The courts, the realms, the pantheons—immortals would have a reaction to the way I followed a human soul. I didn’t care what it meant for the kingdom. My father could handle royal business. He could appoint new ambassadors. He could call upon our counts, our dukes, our duchesses, our marquises.
Legions awaited his command. His, mine, and all who served him.
As his only son, heavy was the crown, or so the saying went.
But my care was trapped with what this meant for my human.
Save for Izi and my blood-bound legion, the last immortal I’d spoken to of such things had been Athena.
I was confident the goddess of wisdom had not done anything so cruel as to betray Hell’s trust by harming my human, but even the nymph, Nai, who’d been with me when I’d spotted Eleni’s shimmering soul at the fountain, could have been a weak spot.
She’d witnessed my visceral reaction that night.
Nai could attest how lost I was the moment I’d seen my human.
The clock ticked inconsistently. It passed here. It passed above. But still, it passed.
Until I knew what this meant—until I understood my own stakes and motives—I didn’t dare include my legions, no matter how loyal they were to me, knowing they served their king and kingdom above all.
I needed a plan, and I wasn’t sure how much I trusted anyone to execute it, as I barely trusted myself.
I had nine mortal months before her soul would reenter the earth.
Eight now? Four? One? Had she already been born? What was this godsforsaken entanglement with time and my damned relationship to it.
I remained at my desk, writing nothing, reading nothing, unmoving, save for the mental tally I made of prospective enemies.
As it stood, two members of the Hellenic pantheon could identify my human’s shimmering aura, if pressed.
Was I ready to make an enemy of one of the strongest pantheons?
I thought of Athena and the miraculous hand she’d granted in our moment of need, but I wouldn’t let a moment of benevolence sway me if she had the chance to betray Eleni, Shala, Love.
As the first son of Hell, I had godhood in its own right.
Fae, cryptids, supernatural entities from all realms could live forever unless their life was ended by a god. Only gods could kill their own.
I thought of Eleni’s barefoot, tear-soaked night bathed in silver moonlight in front of Athena’s temple. The night she’d gone from a Hellenic devotee to mine.
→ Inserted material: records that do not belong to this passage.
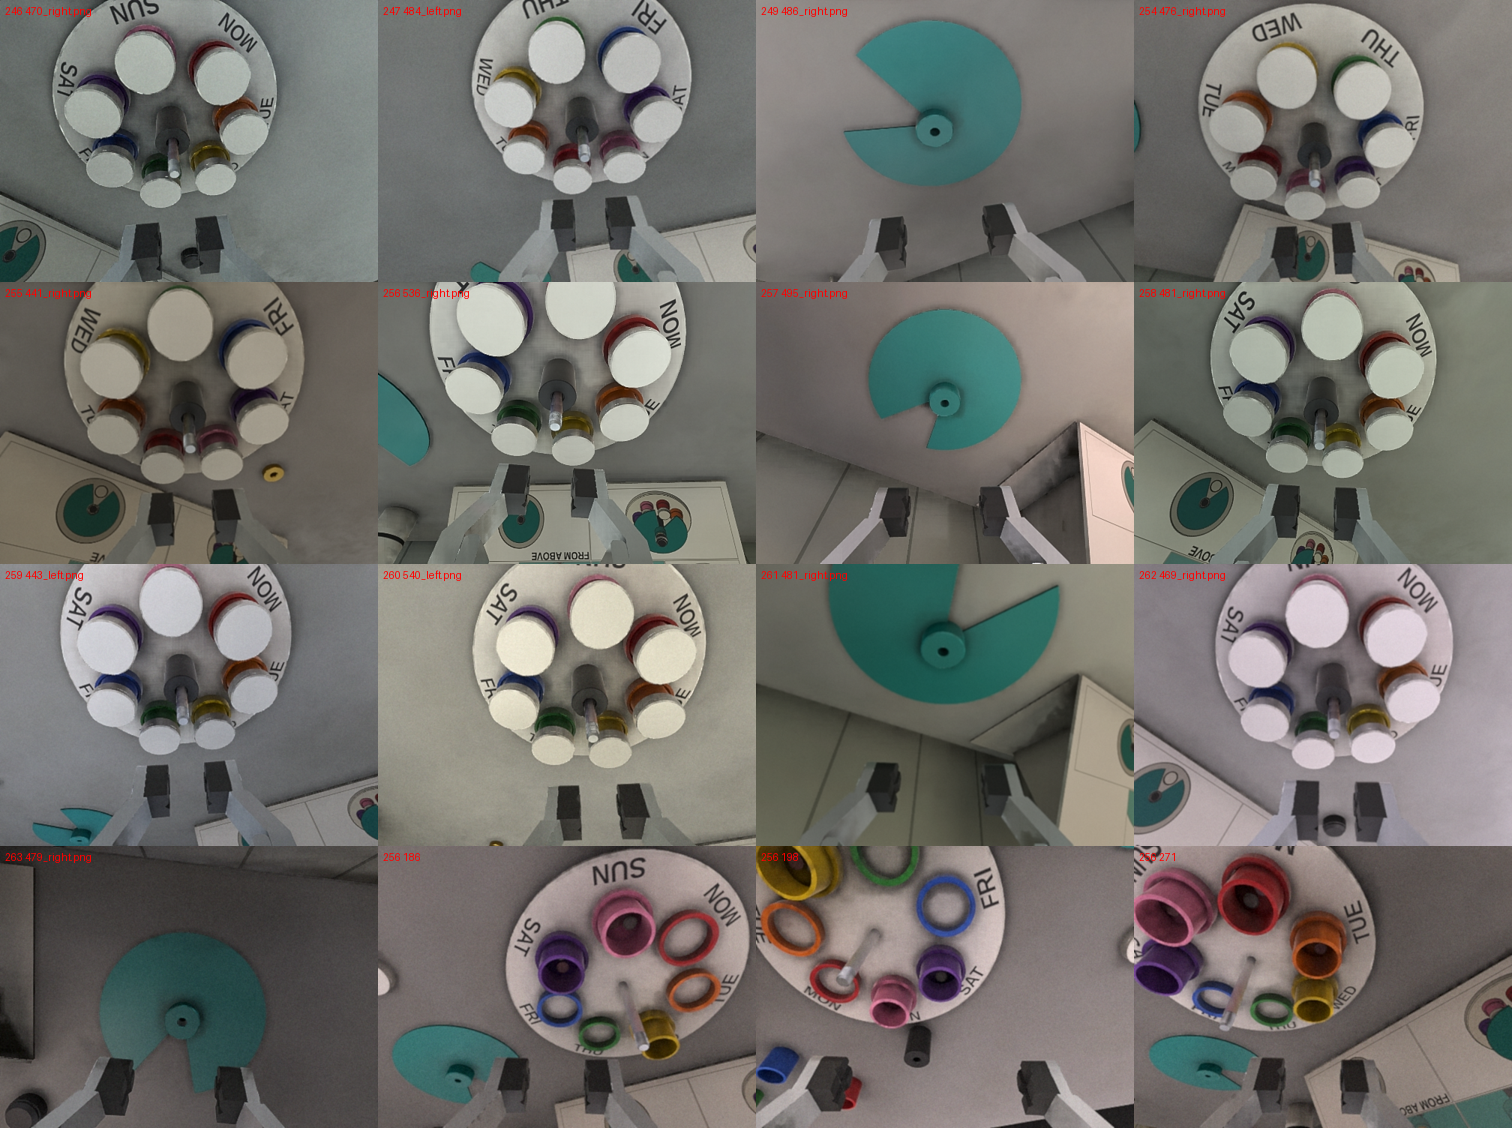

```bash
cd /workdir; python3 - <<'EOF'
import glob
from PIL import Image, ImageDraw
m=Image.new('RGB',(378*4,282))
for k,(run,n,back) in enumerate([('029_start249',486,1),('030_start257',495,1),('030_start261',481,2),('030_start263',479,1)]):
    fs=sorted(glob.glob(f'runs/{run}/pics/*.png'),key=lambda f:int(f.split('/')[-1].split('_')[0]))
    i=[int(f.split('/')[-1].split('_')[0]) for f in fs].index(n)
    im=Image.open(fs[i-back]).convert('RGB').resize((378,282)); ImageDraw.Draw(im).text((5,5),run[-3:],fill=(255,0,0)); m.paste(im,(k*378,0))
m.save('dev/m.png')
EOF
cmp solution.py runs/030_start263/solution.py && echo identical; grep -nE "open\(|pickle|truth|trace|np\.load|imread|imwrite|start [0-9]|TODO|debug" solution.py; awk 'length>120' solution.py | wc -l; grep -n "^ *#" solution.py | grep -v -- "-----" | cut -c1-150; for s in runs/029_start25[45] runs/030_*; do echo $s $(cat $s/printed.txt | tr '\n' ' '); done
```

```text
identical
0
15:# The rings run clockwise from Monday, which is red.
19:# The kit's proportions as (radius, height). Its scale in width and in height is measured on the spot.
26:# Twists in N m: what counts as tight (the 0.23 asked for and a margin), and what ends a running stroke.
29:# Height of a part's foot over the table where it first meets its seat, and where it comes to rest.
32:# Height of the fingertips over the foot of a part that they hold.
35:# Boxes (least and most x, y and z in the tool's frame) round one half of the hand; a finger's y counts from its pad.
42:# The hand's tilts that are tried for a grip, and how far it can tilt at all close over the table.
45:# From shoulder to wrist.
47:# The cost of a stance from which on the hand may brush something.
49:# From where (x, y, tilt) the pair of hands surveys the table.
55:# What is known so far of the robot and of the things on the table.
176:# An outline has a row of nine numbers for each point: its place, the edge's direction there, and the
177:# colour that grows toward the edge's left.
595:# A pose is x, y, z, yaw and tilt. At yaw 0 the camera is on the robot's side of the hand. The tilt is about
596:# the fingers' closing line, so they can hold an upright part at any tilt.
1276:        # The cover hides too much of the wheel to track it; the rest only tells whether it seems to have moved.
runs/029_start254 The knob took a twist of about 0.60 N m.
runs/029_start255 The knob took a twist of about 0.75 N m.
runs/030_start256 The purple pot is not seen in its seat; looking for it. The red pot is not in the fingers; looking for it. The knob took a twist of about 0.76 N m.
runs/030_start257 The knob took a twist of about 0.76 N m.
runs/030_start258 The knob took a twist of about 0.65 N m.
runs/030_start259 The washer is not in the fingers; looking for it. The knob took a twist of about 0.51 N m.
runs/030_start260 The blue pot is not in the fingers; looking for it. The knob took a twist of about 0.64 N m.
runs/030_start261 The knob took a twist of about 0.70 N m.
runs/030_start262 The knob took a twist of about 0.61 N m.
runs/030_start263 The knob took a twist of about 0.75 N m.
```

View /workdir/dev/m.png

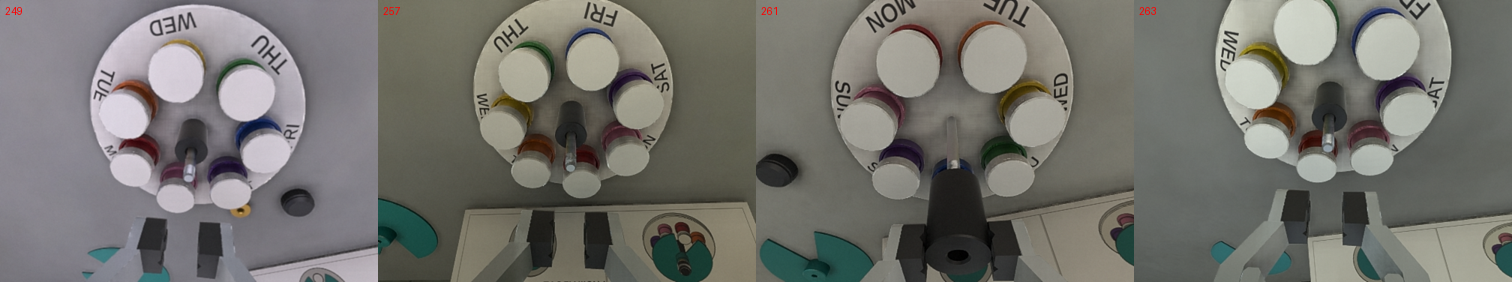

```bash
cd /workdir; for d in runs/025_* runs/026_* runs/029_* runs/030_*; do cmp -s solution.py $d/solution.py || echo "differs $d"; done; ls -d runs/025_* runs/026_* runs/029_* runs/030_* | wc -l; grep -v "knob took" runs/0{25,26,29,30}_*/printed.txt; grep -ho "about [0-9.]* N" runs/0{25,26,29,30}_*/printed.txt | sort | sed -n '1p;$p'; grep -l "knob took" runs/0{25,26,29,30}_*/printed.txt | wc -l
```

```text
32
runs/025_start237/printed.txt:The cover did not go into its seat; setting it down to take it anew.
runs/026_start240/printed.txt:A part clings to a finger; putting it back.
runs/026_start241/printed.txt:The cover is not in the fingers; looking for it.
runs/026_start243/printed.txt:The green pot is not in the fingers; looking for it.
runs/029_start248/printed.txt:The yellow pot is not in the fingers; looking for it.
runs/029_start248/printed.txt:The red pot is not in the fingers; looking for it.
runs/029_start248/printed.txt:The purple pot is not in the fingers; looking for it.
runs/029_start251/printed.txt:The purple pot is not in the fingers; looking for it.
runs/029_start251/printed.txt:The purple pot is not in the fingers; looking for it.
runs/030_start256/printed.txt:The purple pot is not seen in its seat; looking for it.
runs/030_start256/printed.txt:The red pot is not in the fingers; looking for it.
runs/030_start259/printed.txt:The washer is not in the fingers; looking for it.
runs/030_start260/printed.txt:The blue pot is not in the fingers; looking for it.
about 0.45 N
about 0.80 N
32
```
My enemies were numerous, both real and imagined.
Age. Disease. Every human in existence. Nai. Athena. Izi.
If she was on Grecian soil again, would I fight Olympus for her?
Tick, tick, tock.
I had the ability to kill a goddess if I needed to, but it wouldn’t come to that.
Athena would keep my secrets, not for me, but for wisdom’s sake.
Nai the water nymph, a minor deity in her own right, would have to go.
As an immortal, they’d know a god-killer was to blame, but I couldn’t risk the leak.
Whether or not my kingdom had a fallout with the Hellenic pantheon as a result would be a problem for tomorrow.
I’d slay my own sister tonight, in this palace, if I thought it would serve my human.
Any moment now, Love would be reborn.
What I was going to do when that time was over, however, I had no idea.